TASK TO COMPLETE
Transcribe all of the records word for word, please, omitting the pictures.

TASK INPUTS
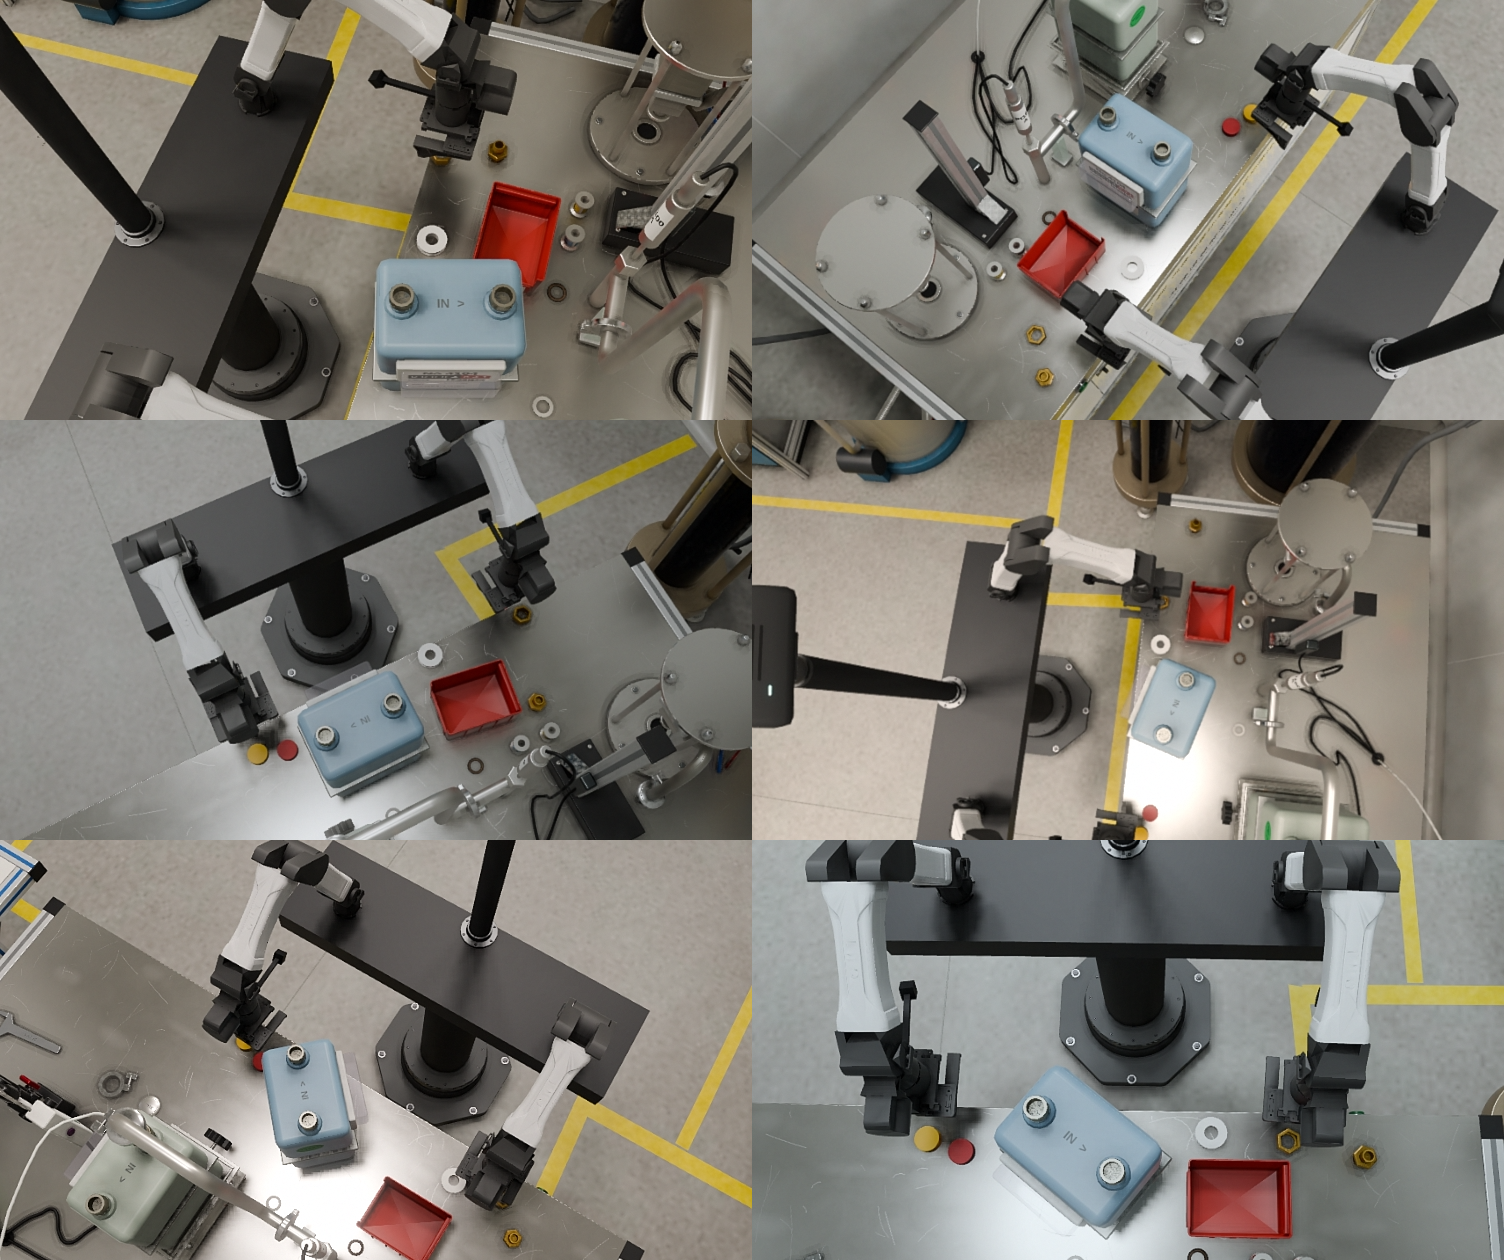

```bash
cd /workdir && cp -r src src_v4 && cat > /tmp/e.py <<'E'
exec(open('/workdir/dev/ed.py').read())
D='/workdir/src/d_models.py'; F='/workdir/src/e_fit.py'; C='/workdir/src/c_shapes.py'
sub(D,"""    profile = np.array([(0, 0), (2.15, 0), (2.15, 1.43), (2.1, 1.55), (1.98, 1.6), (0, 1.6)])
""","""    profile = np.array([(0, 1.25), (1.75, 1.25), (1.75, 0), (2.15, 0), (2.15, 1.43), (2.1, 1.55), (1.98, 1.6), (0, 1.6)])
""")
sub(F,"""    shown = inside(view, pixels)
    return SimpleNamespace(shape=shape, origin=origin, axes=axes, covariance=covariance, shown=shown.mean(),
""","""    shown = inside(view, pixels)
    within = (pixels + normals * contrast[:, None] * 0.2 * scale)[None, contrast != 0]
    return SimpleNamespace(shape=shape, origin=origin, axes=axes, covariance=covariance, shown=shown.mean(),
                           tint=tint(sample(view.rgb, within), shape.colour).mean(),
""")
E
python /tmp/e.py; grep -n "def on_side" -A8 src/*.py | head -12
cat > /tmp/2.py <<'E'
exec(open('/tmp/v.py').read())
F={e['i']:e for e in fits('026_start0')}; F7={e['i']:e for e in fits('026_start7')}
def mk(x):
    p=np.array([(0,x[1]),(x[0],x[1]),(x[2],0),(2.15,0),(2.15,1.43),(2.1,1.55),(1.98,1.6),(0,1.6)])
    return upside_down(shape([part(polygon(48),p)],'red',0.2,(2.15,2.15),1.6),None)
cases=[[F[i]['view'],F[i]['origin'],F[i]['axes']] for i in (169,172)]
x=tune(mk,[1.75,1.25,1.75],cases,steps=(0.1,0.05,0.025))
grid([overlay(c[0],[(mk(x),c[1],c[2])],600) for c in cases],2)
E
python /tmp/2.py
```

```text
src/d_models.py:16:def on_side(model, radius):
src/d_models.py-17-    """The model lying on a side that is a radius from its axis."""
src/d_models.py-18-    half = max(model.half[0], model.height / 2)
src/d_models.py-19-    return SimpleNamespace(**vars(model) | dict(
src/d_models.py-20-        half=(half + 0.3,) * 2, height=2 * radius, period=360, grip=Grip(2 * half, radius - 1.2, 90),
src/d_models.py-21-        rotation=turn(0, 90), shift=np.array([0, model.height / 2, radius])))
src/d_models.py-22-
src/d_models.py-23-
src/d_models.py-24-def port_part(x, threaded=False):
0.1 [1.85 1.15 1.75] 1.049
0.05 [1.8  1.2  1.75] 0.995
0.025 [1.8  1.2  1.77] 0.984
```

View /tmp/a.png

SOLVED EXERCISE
```bash
cd /workdir && cp -r src src_v4 && cat > /tmp/e.py <<'E'
exec(open('/workdir/dev/ed.py').read())
D='/workdir/src/d_models.py'; F='/workdir/src/e_fit.py'; C='/workdir/src/c_shapes.py'
sub(D,"""    profile = np.array([(0, 0), (2.15, 0), (2.15, 1.43), (2.1, 1.55), (1.98, 1.6), (0, 1.6)])
""","""    profile = np.array([(0, 1.25), (1.75, 1.25), (1.75, 0), (2.15, 0), (2.15, 1.43), (2.1, 1.55), (1.98, 1.6), (0, 1.6)])
""")
sub(F,"""    shown = inside(view, pixels)
    return SimpleNamespace(shape=shape, origin=origin, axes=axes, covariance=covariance, shown=shown.mean(),
""","""    shown = inside(view, pixels)
    within = (pixels + normals * contrast[:, None] * 0.2 * scale)[None, contrast != 0]
    return SimpleNamespace(shape=shape, origin=origin, axes=axes, covariance=covariance, shown=shown.mean(),
                           tint=tint(sample(view.rgb, within), shape.colour).mean(),
""")
E
python /tmp/e.py; grep -n "def on_side" -A8 src/*.py | head -12
cat > /tmp/2.py <<'E'
exec(open('/tmp/v.py').read())
F={e['i']:e for e in fits('026_start0')}; F7={e['i']:e for e in fits('026_start7')}
def mk(x):
    p=np.array([(0,x[1]),(x[0],x[1]),(x[2],0),(2.15,0),(2.15,1.43),(2.1,1.55),(1.98,1.6),(0,1.6)])
    return upside_down(shape([part(polygon(48),p)],'red',0.2,(2.15,2.15),1.6),None)
cases=[[F[i]['view'],F[i]['origin'],F[i]['axes']] for i in (169,172)]
x=tune(mk,[1.75,1.25,1.75],cases,steps=(0.1,0.05,0.025))
grid([overlay(c[0],[(mk(x),c[1],c[2])],600) for c in cases],2)
E
python /tmp/2.py
```

```text
src/d_models.py:16:def on_side(model, radius):
src/d_models.py-17-    """The model lying on a side that is a radius from its axis."""
src/d_models.py-18-    half = max(model.half[0], model.height / 2)
src/d_models.py-19-    return SimpleNamespace(**vars(model) | dict(
src/d_models.py-20-        half=(half + 0.3,) * 2, height=2 * radius, period=360, grip=Grip(2 * half, radius - 1.2, 90),
src/d_models.py-21-        rotation=turn(0, 90), shift=np.array([0, model.height / 2, radius])))
src/d_models.py-22-
src/d_models.py-23-
src/d_models.py-24-def port_part(x, threaded=False):
0.1 [1.85 1.15 1.75] 1.049
0.05 [1.8  1.2  1.75] 0.995
0.025 [1.8  1.2  1.77] 0.984
```

View /tmp/a.png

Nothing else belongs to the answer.